A number of tests that printout runtimestatistics fail on zOS with ibm15, because instead
of a 'time' of 0, the time is some large number.

Tests that fail like this:
derbylang/derbylang.fail:lang/aggregateOptimization.sql
derbylang/derbylang.fail:lang/distinctElimination.sql
derbylang/derbylang.fail:lang/predicatePushdown.sql
derbylang/derbylang.fail:lang/predicatesIntoViews.sql
derbylang/derbylang.fail:lang/staleplans.sql
derbylang/derbylang.fail:lang/wisconsin.java
encryptionAll/encryption/storemats.fail:store/access.sql (in various encryption schemes)

This is the kind of diff I see:
---------------------
*** Start: access jdk1.5.0 storemats:storemats 2006-04-13 09:46:01 ***
2912 del
< Execute Time = 0
2912a2912
> Execute Time = -3638779204078642344
2921 del
<               next time (milliseconds) = 0
2921a2921
>               next time (milliseconds) = 3638779204078642344
2934 del
<                       next time (milliseconds) = 0
2934a2934
>                       next time (milliseconds) = 3668750241784351640
2991 del
< Execute Time = 0
2991a2991
> Execute Time = -4015137258338621104
3000 del
<               next time (milliseconds) = 0
3000a3000
>               next time (milliseconds) = 4015137258338621104
....
------------------------------

As this problem occurs only with ibm15 and not with ibm14, I think somewhere in the runtime
statistics printing code we may be using BigDecimal somehow, and it's not done in an encoding-safe
way.

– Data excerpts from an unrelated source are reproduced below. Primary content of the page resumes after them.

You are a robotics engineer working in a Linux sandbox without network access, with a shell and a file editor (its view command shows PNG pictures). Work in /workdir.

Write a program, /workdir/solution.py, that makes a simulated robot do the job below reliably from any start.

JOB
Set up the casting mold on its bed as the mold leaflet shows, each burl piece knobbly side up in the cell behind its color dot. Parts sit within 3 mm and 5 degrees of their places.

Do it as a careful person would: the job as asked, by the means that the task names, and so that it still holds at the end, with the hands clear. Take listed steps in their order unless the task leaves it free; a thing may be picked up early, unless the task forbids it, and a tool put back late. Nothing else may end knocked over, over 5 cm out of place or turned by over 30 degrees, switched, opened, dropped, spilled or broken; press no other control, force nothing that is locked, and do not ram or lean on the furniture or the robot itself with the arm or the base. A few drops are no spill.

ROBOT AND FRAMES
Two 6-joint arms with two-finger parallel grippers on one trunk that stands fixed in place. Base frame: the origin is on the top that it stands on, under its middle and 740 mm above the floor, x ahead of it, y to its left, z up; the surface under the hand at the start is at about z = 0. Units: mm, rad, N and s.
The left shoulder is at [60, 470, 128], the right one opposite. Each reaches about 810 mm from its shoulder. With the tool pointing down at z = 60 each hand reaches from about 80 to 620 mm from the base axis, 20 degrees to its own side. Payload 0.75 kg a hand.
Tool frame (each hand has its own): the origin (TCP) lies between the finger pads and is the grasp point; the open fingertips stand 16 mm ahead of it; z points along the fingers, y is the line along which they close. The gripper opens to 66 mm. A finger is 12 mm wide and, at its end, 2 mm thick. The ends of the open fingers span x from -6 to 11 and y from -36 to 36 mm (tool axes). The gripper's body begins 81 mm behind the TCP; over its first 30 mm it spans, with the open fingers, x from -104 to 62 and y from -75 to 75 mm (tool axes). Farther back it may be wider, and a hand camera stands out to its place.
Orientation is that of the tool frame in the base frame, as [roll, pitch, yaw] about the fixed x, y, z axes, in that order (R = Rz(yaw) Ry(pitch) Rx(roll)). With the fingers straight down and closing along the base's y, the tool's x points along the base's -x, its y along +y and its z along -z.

But that is just a guess.

I'm leaving this one as Major, because it's easy to miss things when looking through test
failures this way, but I can also understand that this would be considered minor, as apparently
the paths taken by the optimizer are actually correct and it's only the printing out that
has the large numbers. Yet again on the other hand I imagine it makes runtimestatistics less
useful, with these disconcertingly large number of milliseconds.